The Last of Us 2 – Review

Nach Monaten der Stille mangels Kinoneuerscheinungen melde ich mich nun endlich zurück. Jedoch nicht mit einem Review zu einem Kinoneustart, sondern mit meinem ersten Review zu einem Videospiel. In all dem Chaos durch die Pandemie hat uns Naughty Dog nach einer kurzfristigen Verschiebung endlich das Meisterwerk beschert, welches sich seit Jahren am Horizont zusammengebraut hat, nämlich „The Last of Us Part 2“. Wie auch schon bei Teil 1 mit der Playstation 3, bringen die Entwickler mit der Fortsetzung die Playstation 4 zum Abschluss der Konsolengeneration nochmal ordentlich zum Glühen und reizen dabei das absolute Maximum der Konsole aus.

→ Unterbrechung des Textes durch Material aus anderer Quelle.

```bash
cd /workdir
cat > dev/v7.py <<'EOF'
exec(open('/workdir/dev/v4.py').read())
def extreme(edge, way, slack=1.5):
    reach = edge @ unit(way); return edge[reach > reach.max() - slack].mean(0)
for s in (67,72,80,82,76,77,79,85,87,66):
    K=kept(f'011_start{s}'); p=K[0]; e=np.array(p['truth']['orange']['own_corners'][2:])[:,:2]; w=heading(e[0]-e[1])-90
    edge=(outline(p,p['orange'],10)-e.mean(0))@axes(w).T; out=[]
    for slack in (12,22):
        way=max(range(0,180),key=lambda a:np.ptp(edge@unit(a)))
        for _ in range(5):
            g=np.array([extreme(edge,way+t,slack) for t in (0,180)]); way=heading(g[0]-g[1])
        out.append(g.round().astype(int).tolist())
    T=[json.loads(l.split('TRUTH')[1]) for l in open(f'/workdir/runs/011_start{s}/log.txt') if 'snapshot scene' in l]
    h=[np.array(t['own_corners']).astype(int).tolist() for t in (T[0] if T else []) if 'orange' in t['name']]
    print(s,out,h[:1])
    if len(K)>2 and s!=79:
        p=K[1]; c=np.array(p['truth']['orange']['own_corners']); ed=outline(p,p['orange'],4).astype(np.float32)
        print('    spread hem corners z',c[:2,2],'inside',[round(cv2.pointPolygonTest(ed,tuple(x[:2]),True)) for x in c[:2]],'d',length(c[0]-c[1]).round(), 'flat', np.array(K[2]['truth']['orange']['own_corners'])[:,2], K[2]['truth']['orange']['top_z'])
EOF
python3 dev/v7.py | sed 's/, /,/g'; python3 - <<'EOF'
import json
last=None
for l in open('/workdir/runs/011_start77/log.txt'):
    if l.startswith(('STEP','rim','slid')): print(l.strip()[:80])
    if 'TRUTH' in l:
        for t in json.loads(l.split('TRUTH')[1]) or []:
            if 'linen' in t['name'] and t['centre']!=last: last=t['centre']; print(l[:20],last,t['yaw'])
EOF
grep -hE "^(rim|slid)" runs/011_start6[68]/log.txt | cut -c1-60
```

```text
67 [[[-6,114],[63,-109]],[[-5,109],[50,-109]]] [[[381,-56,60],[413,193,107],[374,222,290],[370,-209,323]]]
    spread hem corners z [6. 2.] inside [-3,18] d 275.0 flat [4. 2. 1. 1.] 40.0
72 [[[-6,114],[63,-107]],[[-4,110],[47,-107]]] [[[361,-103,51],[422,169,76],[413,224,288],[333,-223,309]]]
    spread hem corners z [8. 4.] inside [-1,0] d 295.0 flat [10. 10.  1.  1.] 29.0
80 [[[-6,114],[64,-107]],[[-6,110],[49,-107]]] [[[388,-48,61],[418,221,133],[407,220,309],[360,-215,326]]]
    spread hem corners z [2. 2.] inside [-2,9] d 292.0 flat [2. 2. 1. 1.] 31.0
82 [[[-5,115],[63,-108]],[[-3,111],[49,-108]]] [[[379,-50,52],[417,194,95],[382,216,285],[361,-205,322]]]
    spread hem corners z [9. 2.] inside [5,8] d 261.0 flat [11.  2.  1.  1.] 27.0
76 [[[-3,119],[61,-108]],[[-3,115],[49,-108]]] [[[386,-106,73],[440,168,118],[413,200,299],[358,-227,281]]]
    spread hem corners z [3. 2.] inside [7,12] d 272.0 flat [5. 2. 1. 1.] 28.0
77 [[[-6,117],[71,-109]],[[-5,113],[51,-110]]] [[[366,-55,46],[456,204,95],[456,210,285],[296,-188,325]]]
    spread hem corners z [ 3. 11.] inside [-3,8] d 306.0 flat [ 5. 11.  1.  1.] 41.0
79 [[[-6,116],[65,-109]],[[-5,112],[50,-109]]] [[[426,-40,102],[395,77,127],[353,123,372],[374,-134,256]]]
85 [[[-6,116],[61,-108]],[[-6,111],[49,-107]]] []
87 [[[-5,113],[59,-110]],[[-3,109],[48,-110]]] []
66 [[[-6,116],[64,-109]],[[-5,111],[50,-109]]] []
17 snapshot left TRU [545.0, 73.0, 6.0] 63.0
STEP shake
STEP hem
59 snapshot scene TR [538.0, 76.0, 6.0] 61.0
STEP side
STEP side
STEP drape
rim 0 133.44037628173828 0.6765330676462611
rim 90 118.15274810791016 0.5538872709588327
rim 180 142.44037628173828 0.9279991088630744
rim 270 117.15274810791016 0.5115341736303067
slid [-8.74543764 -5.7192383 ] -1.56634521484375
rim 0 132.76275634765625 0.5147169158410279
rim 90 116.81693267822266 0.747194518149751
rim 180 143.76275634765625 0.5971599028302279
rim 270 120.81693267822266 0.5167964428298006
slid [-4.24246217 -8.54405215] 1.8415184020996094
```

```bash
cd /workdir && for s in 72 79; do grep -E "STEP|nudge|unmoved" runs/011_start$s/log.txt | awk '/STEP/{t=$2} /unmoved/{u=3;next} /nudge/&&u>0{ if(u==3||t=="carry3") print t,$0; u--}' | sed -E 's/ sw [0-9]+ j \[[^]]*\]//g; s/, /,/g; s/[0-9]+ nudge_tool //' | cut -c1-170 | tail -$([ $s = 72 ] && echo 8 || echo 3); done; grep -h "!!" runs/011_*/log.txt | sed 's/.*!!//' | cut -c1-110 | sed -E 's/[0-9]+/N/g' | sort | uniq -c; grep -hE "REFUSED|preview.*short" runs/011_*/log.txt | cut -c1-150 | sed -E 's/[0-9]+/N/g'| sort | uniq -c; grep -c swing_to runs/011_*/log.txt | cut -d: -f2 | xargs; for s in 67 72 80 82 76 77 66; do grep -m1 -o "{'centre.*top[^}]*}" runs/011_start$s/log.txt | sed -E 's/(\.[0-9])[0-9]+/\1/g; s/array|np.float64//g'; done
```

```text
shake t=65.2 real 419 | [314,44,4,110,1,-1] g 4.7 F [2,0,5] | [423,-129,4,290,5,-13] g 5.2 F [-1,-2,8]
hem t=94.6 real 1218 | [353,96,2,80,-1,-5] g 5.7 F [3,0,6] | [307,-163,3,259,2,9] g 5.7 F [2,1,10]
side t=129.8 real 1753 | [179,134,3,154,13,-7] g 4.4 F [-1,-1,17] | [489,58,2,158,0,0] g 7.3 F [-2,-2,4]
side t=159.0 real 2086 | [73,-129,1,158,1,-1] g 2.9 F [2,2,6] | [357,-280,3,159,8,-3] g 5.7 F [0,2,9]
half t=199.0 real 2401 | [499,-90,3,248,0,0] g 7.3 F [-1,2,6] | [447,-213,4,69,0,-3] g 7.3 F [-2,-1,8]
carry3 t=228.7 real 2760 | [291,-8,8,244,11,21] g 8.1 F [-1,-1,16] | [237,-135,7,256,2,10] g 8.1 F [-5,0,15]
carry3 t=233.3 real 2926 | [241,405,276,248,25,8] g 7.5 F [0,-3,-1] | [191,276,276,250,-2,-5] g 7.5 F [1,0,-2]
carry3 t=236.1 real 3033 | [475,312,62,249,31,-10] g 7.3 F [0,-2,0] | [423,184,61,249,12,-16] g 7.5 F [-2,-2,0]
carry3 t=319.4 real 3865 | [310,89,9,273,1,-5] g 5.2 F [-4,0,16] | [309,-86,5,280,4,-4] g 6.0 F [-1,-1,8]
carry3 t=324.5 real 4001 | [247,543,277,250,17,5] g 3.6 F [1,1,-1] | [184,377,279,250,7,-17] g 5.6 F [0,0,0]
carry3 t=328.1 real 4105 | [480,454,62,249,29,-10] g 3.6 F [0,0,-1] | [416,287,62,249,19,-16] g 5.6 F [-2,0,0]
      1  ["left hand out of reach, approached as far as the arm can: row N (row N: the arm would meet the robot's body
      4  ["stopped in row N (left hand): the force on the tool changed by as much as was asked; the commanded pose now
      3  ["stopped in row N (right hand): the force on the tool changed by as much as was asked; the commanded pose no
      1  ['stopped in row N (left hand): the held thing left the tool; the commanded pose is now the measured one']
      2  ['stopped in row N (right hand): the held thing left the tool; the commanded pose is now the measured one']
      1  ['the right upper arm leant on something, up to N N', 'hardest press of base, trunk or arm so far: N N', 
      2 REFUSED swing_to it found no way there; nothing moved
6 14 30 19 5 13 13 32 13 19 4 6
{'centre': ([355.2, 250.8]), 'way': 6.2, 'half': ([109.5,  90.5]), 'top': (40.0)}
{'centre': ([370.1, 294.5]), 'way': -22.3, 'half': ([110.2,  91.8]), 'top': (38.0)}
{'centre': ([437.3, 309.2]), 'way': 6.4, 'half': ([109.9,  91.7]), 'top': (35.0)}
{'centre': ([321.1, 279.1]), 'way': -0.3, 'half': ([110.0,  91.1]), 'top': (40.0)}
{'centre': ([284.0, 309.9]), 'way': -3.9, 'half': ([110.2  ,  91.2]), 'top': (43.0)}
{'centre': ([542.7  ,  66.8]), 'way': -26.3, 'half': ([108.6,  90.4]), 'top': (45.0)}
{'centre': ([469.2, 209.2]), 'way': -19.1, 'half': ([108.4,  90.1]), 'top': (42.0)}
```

Aber solltet ihr „The Last of Us“ vorher gespielt haben? Unbedingt, sonst habt ihr von der Welt, den Protagonisten und der Story schlicht überhaupt keine Ahnung. Es wird auch darauf verzichtet, euch alles nochmal vorzukauen. Im Idealfall spielt ihr vorab den Erstling nochmal, sollte euer erster Durchgang mit Teil 1 schon länger her sein. In jedem Fall empfehle ich euch zumindest eine kurze Storyzusammenfassung zu schauen. Denn Teil 2 wirft uns direkt und ohne langes Vorgeplänkel in die Endzeit zurück. 4 Jahre sind vergangen und Ellie und Joel leben nach wie vor in dem kleinen Städtchen Jackson, wo sich eine Vielzahl an Überlebenden ein den Verhältnissen entsprechend normales Leben aufgebaut haben. Die Vergangenheit schläft allerdings nicht und so holt sie schließlich unsere beiden Protagonisten mit voller Wucht ein. Mehr werde ich zur Story vorab nicht verraten.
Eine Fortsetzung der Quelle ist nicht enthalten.